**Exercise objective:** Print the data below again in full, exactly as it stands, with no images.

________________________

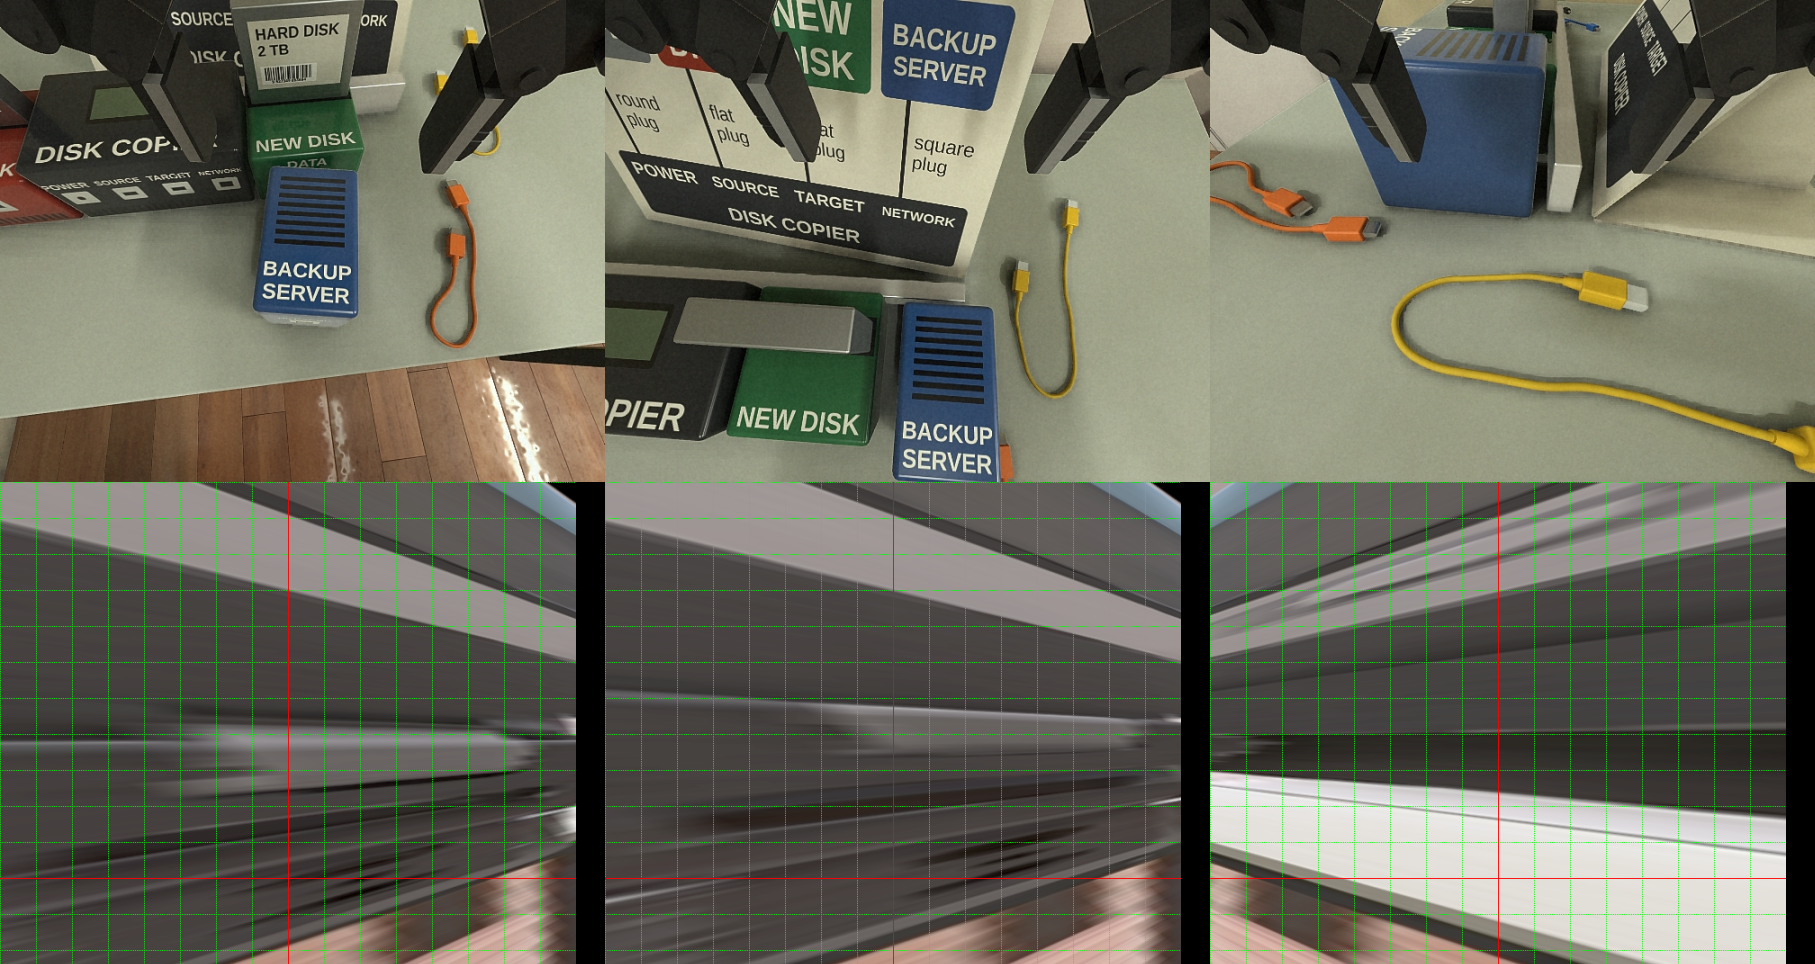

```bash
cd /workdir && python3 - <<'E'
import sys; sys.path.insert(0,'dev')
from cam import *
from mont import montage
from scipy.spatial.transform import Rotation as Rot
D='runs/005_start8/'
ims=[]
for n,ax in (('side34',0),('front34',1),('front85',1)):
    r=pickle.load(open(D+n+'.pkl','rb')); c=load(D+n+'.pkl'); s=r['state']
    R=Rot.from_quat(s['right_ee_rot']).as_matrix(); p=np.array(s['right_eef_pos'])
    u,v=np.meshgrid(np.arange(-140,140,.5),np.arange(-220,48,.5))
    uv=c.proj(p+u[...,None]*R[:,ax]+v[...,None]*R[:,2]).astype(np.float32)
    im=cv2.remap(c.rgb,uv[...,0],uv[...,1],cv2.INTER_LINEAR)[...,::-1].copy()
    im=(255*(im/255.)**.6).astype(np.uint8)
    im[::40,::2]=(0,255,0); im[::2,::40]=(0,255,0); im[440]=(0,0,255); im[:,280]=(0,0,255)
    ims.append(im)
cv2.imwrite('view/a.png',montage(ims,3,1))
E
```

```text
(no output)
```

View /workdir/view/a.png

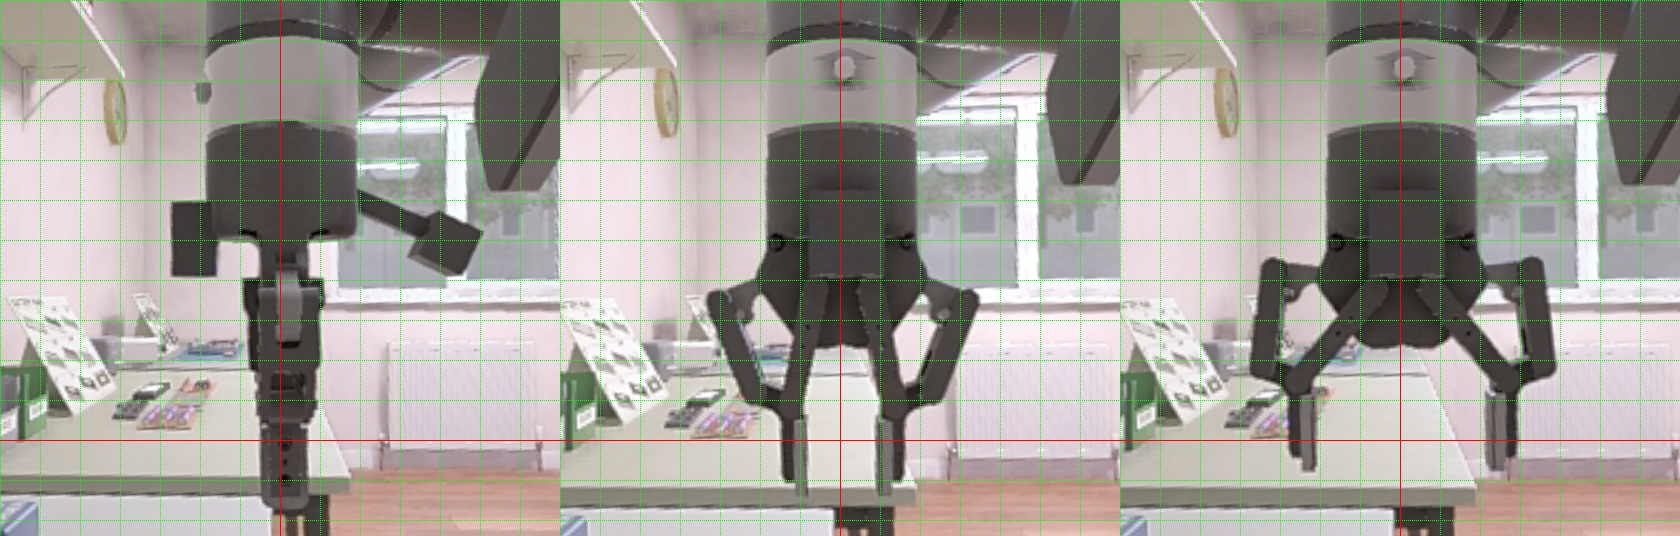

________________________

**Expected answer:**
```bash
cd /workdir && python3 - <<'E'
import sys; sys.path.insert(0,'dev')
from cam import *
from mont import montage
from scipy.spatial.transform import Rotation as Rot
D='runs/005_start8/'
ims=[]
for n,ax in (('side34',0),('front34',1),('front85',1)):
    r=pickle.load(open(D+n+'.pkl','rb')); c=load(D+n+'.pkl'); s=r['state']
    R=Rot.from_quat(s['right_ee_rot']).as_matrix(); p=np.array(s['right_eef_pos'])
    u,v=np.meshgrid(np.arange(-140,140,.5),np.arange(-220,48,.5))
    uv=c.proj(p+u[...,None]*R[:,ax]+v[...,None]*R[:,2]).astype(np.float32)
    im=cv2.remap(c.rgb,uv[...,0],uv[...,1],cv2.INTER_LINEAR)[...,::-1].copy()
    im=(255*(im/255.)**.6).astype(np.uint8)
    im[::40,::2]=(0,255,0); im[::2,::40]=(0,255,0); im[440]=(0,0,255); im[:,280]=(0,0,255)
    ims.append(im)
cv2.imwrite('view/a.png',montage(ims,3,1))
E
```

```text
(no output)
```

View /workdir/view/a.png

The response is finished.